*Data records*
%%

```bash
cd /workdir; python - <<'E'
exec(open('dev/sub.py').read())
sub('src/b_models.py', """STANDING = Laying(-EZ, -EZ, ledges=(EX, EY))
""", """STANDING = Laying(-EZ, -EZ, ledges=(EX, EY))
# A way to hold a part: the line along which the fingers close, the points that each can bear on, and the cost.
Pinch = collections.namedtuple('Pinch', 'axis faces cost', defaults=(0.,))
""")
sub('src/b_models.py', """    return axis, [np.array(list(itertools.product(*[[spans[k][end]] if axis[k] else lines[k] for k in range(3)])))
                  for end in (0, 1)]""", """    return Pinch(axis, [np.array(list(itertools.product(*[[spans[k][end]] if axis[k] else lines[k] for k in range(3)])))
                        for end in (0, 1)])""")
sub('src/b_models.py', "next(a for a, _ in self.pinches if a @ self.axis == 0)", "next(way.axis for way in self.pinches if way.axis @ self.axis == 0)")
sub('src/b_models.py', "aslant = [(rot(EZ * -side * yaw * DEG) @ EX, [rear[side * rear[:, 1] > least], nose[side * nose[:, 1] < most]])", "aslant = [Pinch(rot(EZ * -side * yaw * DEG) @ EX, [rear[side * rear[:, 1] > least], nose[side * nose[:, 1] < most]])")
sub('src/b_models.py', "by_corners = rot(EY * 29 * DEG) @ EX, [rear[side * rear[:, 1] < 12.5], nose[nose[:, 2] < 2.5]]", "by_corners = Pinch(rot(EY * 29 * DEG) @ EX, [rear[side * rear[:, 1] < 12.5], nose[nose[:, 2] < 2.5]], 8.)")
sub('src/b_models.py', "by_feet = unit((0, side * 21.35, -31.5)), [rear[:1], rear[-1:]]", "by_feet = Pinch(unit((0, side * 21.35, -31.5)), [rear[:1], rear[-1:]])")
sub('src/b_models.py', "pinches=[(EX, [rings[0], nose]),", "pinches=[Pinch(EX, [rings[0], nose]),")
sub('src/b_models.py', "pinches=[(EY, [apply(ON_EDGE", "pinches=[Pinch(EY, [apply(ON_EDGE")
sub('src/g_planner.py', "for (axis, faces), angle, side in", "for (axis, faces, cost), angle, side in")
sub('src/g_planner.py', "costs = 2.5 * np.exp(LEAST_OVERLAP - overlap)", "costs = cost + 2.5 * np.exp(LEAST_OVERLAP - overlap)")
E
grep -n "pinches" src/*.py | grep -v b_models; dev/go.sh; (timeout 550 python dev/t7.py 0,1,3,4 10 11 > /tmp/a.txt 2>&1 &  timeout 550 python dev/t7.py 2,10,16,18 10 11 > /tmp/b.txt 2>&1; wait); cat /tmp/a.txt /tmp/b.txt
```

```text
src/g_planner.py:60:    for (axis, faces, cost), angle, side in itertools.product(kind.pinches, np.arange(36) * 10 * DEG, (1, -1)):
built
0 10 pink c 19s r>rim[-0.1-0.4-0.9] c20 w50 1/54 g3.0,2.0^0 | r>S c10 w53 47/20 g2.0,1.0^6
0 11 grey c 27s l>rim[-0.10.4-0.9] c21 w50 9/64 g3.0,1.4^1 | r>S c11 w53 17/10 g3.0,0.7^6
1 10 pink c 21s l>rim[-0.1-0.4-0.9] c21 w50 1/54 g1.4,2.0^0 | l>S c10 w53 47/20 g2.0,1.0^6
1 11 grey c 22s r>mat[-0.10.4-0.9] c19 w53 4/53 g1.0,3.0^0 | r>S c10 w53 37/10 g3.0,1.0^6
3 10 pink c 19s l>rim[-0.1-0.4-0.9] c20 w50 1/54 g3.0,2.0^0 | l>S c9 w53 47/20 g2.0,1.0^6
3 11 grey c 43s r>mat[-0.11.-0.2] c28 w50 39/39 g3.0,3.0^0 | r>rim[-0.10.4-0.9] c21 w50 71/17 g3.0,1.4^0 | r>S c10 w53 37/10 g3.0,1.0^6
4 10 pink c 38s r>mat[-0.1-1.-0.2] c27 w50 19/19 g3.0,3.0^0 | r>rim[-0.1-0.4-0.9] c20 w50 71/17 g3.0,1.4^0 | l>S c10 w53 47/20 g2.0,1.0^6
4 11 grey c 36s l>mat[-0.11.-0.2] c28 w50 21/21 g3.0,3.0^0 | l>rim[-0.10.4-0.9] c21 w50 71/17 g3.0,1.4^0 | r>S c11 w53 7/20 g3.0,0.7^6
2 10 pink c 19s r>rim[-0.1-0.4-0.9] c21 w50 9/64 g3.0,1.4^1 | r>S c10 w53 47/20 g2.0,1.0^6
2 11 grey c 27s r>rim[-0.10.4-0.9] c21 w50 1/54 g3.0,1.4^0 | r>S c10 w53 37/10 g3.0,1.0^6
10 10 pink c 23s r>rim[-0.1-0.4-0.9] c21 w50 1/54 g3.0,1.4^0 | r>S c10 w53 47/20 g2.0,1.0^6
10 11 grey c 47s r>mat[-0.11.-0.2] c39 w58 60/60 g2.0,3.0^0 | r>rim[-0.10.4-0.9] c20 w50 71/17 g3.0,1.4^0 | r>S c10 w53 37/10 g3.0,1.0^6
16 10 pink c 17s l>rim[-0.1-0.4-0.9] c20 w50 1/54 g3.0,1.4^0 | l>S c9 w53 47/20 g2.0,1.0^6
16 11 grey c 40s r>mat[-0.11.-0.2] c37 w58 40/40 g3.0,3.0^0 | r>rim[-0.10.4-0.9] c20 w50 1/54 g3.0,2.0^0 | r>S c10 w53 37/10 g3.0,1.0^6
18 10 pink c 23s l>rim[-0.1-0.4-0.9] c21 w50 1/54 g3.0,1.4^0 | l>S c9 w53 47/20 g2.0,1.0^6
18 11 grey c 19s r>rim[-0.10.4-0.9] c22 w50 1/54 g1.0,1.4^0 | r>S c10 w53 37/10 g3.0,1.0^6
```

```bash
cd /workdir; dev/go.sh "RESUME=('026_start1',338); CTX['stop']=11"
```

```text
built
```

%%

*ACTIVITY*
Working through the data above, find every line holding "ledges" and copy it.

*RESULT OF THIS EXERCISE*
sub('src/b_models.py', """STANDING = Laying(-EZ, -EZ, ledges=(EX, EY))
""", """STANDING = Laying(-EZ, -EZ, ledges=(EX, EY))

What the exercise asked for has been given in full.